Greene y Kennicott se echaron a reír.
– Y aún se pone mejor -dijo el detective-. Escucha quién es el primer invitado.
«Esta mañana entrevistaremos al jefe de policía de Toronto, Hap Charlton, que nos hablará de la nueva unidad de choque que el cuerpo ha establecido para…»
Greene alargó la mano y apagó la radio.
– Plus ça change!-comentó.
– Charlton tiene siete vidas -asintió Kennicott.
– O más. Cuando Fernández se reunió con Cutter, Gild y el jefe en el Vesta Lunch, llevó una pluma especial que le había regalado su padre. En ella escondía una micrograbadora. Su padre es dirigente de un sindicato local y la utiliza cuando tiene reuniones con la dirección.
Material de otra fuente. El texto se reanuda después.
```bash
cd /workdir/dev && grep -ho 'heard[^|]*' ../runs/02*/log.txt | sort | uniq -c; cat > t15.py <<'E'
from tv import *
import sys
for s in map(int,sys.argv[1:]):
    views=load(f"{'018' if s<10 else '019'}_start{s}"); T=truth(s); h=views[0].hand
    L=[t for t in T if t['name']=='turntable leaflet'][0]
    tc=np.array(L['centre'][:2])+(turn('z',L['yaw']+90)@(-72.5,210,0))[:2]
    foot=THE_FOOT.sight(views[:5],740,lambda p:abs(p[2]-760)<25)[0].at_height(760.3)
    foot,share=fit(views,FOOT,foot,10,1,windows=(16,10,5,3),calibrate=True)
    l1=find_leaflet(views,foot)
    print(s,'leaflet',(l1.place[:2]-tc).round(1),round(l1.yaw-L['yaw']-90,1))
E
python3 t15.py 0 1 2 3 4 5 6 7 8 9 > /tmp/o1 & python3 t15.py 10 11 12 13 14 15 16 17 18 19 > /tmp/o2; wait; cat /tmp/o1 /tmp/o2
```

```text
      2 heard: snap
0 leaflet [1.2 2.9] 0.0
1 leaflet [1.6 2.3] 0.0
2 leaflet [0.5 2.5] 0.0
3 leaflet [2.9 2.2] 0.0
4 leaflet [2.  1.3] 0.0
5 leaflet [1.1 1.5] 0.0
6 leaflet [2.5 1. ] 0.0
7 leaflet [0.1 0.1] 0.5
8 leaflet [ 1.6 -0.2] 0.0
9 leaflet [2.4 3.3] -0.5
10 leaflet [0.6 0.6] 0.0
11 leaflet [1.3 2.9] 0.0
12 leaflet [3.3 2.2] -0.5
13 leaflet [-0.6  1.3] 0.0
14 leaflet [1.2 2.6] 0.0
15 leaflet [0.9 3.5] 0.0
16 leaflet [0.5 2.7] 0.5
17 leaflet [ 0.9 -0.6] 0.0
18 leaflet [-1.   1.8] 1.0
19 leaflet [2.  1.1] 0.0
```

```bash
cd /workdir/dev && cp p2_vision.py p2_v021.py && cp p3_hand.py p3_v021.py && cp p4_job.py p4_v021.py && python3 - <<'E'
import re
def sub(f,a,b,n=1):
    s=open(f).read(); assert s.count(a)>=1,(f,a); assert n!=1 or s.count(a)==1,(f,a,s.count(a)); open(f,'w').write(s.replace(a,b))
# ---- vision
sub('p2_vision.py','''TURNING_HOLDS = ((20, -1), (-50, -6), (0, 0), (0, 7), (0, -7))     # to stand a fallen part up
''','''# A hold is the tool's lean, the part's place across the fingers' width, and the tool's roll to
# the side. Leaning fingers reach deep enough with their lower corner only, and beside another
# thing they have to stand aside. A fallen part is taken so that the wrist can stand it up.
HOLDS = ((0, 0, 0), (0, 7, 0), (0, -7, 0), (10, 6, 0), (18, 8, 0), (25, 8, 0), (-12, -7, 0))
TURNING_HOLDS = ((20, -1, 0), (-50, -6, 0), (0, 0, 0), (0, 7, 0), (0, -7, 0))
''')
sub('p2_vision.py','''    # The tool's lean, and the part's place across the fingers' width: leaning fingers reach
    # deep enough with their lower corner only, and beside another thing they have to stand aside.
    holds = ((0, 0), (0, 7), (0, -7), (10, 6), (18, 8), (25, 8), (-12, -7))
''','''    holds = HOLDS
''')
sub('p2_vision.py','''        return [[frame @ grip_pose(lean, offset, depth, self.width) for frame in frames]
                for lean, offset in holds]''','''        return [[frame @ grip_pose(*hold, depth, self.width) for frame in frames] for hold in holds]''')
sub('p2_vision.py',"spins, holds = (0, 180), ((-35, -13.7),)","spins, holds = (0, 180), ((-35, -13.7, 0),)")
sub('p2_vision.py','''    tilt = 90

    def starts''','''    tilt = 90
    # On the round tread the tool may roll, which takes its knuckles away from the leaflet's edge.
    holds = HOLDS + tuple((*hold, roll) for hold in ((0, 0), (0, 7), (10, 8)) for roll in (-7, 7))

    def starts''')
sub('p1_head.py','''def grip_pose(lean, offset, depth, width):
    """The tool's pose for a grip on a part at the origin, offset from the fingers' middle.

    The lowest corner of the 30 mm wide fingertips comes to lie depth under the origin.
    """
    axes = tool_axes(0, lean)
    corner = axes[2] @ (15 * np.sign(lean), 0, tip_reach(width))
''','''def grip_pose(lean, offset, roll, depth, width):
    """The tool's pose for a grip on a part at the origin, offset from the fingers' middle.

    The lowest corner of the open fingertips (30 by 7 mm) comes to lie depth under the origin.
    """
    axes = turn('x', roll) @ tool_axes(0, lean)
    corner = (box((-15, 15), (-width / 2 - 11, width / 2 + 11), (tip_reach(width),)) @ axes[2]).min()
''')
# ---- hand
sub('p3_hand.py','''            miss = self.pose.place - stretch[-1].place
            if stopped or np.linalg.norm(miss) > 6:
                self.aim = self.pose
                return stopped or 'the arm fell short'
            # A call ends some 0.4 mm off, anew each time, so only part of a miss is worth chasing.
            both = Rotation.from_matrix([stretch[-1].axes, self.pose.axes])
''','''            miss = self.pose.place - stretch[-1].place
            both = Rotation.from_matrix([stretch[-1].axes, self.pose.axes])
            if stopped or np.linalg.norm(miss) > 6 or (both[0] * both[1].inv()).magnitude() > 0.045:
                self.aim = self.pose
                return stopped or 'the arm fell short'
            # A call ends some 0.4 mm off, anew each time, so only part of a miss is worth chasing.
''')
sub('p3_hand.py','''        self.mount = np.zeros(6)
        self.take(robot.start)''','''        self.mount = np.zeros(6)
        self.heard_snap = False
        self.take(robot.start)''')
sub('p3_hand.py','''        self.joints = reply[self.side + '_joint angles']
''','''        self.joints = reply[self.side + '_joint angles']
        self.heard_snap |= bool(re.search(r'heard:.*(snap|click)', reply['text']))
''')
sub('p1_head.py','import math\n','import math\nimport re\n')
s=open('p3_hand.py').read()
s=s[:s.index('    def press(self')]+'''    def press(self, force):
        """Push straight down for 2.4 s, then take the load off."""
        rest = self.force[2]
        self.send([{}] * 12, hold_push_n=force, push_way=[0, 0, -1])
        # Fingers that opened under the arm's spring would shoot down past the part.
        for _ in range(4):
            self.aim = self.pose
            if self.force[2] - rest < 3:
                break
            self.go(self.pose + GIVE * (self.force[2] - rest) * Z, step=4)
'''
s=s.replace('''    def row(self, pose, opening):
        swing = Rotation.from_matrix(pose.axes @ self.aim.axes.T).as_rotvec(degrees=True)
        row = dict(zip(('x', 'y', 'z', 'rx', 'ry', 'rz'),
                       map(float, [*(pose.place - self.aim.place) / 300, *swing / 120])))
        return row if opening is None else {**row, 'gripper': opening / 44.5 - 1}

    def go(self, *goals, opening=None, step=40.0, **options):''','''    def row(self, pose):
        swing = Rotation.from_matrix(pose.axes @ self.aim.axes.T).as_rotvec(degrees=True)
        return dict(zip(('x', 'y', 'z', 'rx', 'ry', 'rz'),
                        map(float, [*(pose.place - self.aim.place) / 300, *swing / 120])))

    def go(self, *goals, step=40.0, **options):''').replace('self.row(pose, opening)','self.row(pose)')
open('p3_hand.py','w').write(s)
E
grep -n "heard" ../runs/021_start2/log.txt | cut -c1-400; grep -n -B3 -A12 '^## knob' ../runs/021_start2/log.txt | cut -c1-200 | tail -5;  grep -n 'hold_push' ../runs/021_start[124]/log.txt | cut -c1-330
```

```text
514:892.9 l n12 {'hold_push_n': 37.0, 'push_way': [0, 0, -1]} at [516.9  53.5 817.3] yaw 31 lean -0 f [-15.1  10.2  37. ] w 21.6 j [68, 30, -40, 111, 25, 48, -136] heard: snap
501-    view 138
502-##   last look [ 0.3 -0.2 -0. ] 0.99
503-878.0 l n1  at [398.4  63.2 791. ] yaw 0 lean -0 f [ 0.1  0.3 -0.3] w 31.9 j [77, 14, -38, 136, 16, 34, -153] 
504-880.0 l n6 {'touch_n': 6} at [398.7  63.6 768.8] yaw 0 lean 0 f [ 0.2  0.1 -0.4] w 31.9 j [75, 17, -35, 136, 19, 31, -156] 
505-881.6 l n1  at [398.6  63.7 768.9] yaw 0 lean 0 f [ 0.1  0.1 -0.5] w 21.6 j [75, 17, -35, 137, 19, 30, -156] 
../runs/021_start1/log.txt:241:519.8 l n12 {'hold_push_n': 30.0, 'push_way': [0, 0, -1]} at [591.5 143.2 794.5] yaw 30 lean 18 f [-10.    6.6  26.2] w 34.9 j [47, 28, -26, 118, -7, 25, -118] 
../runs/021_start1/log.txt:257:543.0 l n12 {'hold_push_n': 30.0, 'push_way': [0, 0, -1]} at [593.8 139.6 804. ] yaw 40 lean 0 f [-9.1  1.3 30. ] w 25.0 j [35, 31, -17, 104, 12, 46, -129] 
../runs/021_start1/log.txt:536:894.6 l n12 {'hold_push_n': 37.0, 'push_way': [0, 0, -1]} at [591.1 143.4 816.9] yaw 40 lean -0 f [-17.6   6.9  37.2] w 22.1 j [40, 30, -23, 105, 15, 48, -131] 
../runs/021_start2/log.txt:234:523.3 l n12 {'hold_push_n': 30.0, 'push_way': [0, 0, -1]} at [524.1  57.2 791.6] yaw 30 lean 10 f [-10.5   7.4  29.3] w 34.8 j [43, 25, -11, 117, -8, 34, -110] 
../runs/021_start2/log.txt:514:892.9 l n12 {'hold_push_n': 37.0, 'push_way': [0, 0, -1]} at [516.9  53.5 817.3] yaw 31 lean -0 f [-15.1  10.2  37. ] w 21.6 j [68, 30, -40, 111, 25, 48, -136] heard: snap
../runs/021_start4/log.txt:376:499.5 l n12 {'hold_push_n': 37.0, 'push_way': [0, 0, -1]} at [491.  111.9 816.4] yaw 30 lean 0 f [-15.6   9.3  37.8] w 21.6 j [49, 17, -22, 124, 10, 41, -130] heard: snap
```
He escuchado la grabación una decena de veces. Cutter y Gild caen en la trampa, pero Charlton es más astuto que un zorro.
– ¿No hay nada contra él que lo incrimine?
– Fanfarronea un poco sobre que el dueño del Vesta Lunch le cubría cuando era policía de patrulla en la calle, hace veinticinco años. De la parte jugosa de la conversación, sin embargo, se mantiene al margen.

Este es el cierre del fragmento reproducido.